Both groups of policyholders (those whose pensions had vested and those that had not) received further bad news. In July 2001 deferred pensioners (the second group) were angered to be told their savings had been reduced by 16%, and then in November 2002 pensioners were told that "with-profits annuities, like yours, are now out of line by about 30%." 50,000 annuitants suffered a 20% reduction in income.

In February 2007, Equitable completed the transfer of £4.6 billion of annuities to Canada Life, and in November transferred all £1.8 billion of with-profits annuity policies to Prudential, a deal accepted by 98% of members voting at a meeting.

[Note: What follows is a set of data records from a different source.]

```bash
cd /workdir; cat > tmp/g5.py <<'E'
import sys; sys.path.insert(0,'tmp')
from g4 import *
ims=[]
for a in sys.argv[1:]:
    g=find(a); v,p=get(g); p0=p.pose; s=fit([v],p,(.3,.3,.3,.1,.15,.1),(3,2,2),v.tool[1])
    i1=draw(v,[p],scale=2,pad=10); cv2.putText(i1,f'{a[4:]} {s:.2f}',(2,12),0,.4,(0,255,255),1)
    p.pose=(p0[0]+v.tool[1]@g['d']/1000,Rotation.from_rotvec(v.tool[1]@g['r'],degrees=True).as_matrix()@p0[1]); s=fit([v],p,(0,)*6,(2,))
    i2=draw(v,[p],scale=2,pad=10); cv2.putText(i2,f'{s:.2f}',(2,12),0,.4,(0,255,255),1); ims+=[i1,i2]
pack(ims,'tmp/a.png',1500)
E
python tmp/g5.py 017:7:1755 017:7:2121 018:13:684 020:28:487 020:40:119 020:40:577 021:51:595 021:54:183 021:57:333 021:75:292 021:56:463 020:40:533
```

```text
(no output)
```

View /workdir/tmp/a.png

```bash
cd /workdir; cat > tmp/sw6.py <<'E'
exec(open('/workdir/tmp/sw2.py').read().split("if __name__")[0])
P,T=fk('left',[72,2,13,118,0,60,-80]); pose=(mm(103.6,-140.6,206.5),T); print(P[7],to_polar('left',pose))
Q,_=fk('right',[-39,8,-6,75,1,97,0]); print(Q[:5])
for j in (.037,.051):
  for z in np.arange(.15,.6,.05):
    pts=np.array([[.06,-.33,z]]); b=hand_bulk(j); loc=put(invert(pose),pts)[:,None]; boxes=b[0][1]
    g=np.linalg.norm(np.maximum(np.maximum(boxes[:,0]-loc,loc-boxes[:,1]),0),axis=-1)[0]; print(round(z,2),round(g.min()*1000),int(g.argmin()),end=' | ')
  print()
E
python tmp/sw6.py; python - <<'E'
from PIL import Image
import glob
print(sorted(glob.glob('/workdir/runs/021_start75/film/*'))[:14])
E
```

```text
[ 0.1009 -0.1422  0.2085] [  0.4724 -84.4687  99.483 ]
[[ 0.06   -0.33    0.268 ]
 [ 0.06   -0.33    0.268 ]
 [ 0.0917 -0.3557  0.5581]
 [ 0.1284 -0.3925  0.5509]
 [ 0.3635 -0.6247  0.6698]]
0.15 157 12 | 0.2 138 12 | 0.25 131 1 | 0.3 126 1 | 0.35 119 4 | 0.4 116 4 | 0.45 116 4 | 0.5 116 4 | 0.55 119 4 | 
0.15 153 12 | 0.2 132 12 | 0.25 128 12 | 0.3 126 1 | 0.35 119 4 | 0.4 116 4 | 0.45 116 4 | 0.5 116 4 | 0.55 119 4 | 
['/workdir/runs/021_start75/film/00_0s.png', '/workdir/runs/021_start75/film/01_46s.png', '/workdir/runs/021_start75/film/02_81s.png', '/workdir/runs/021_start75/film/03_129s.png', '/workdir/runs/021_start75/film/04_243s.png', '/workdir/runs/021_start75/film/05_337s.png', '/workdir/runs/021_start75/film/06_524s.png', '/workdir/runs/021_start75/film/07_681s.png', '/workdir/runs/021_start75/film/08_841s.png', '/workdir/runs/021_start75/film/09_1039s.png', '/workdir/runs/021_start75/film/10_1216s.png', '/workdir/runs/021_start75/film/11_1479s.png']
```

In November 2008, Equitable announced that the sale of the Society would be put on hold and that the Board would instead review the arrangements to run off its existing business. Gross assets as of December 2008 were £8,754 million, around 25% of the value in 2000.

Treves stepped down as chairman in September 2009 and was replaced by Ian Brimecome.

==2001 reports by the actuarial profession and FSA==

In May 2001, Ian Glick QC and Richard Snowden published their joint opinion on behalf of the Financial Services Authority. This concluded that there was an arguable case that the Equitable had breached the rules of its former regulators, the Life Assurance and Unit Trust Regulatory Organisation (Lautro) and the Personal Investment Authority (PIA) in failing to disclose the risk of the existing GAR policies in the Product Particulars, Key Features and With-Profits Guide to new non-GAR policy holders.

This was followed in September by the Corley Report on behalf of the Institute of Actuaries, which recommended, amongst other things, that the Appointed Actuary should require that there is a process for reviewing communications to policyholders, and should resist holding a dual role as Chief Executive, and that his work should be subject to peer review.

In October, the Baird Report was published. This covered the Financial Services Authority's regulation of Equitable from 1 January 1999 to 8 December 2000, when the Society closed to new business. The report was produced by the FSA's director of internal audit with the help of independent accountants and lawyers. The review found that – with hindsight – there had been some "deficiencies" on the part of the FSA in the discharge of their regulatory responsibilities, but also stated that "the die had been cast" by the time the FSA had assumed regulatory responsibility for the Society, in relation to those who had already invested in Equitable.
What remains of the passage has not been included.